Of course, by analogy to enveloped viruses and virosomes [5355], the ultimate in stealth is cytocarriage (Section 9.4.7), wherein the nanorobot hides inside an otherwise innocuous native motile body cell such as a fibroblast or macrophage. External cell adhesion to the nanorobot is precluded, and only intracellular protein adsorption need be actively managed until the nanorobot is released.

Whether pure atomically-smooth diamondoid materials (Section 15.3.1.1) will give us sufficiently nonadhesive surfaces, or if instead thin engineered coatings or active semaphoric surfaces (Section 5.3.6) will be necessary to ensure adequate biocompatibility of medical nanorobots, is an outstanding research issue that can best be resolved by future experiments.

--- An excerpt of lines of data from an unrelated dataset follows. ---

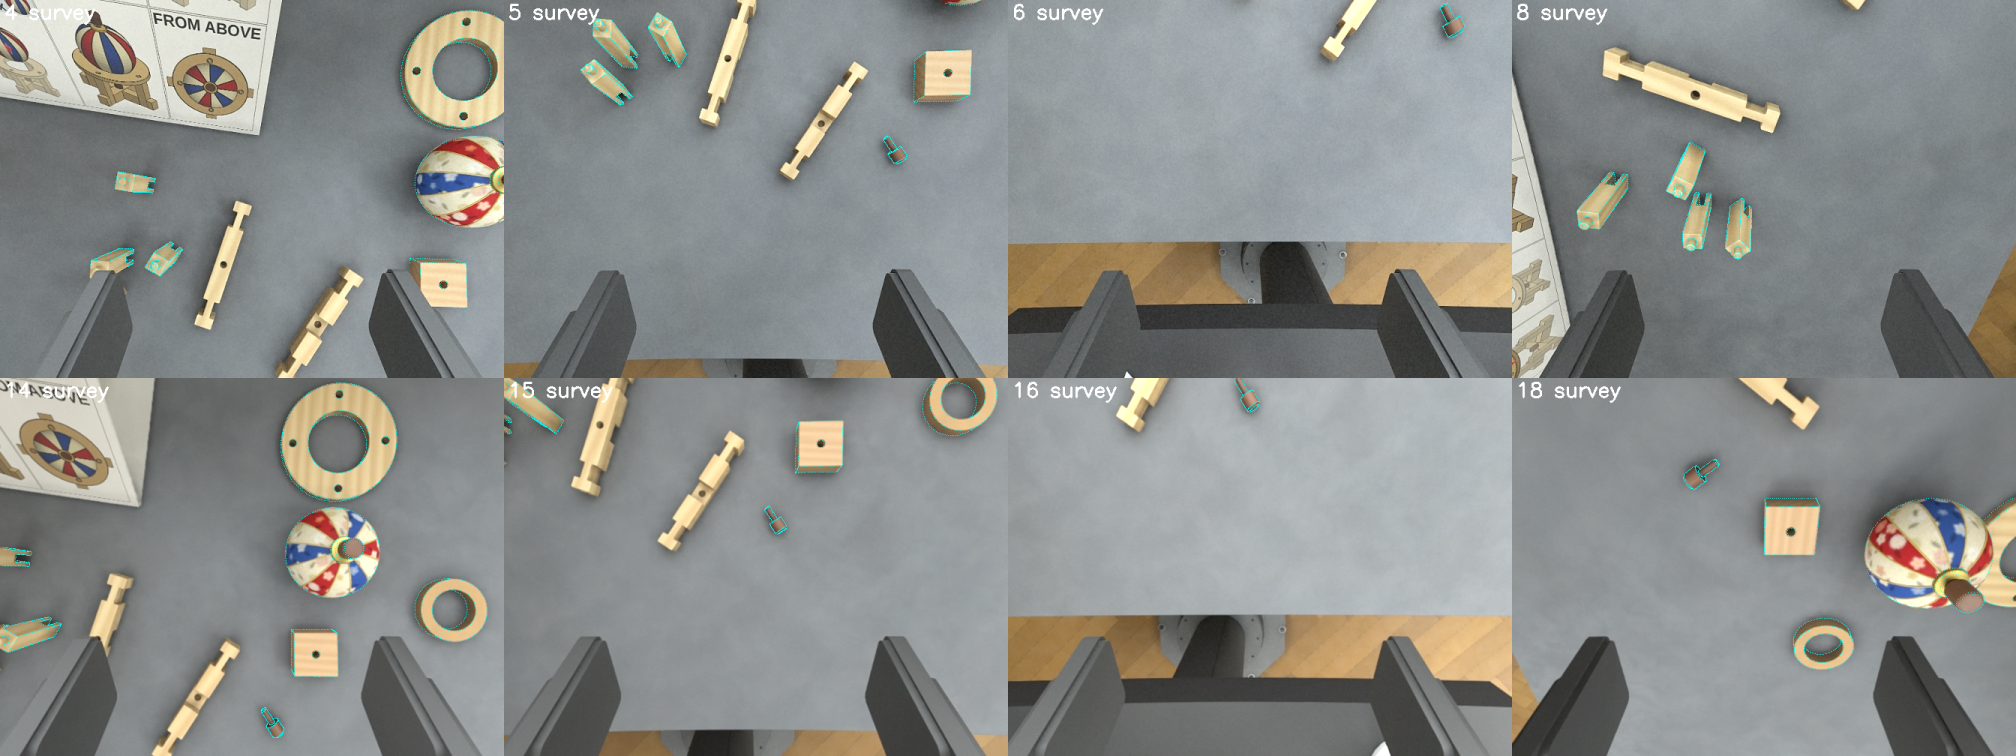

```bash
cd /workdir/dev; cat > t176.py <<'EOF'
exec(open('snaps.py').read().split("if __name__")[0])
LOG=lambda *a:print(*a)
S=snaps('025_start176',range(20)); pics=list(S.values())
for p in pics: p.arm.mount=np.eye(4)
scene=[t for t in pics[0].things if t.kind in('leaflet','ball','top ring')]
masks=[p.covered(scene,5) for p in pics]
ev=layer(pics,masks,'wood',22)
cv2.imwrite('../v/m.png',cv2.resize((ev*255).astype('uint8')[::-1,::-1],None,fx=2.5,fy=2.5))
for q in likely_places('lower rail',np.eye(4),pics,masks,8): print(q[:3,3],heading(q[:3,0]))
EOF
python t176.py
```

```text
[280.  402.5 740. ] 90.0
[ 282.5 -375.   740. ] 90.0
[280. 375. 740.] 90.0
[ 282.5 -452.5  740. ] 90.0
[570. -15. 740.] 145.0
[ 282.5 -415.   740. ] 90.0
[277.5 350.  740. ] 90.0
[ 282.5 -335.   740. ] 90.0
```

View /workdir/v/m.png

This is a very critical topic because, unlike the materials used in a joint prosthesis, nanorobots may be present throughout the microvasculature of critical organs. The adhesiveness of many hundreds of serum proteins to the artificial nanorobot exterior must be evaluated, and the relative serum concentration of these proteins may change according to the time of day or the physiological state of the individual (e.g., TNF, IL-1, IL-2, and transferrin rise dramatically in the acute phase response to a pathogen). Relevant investigations are to be encouraged at the earliest possible opportunity.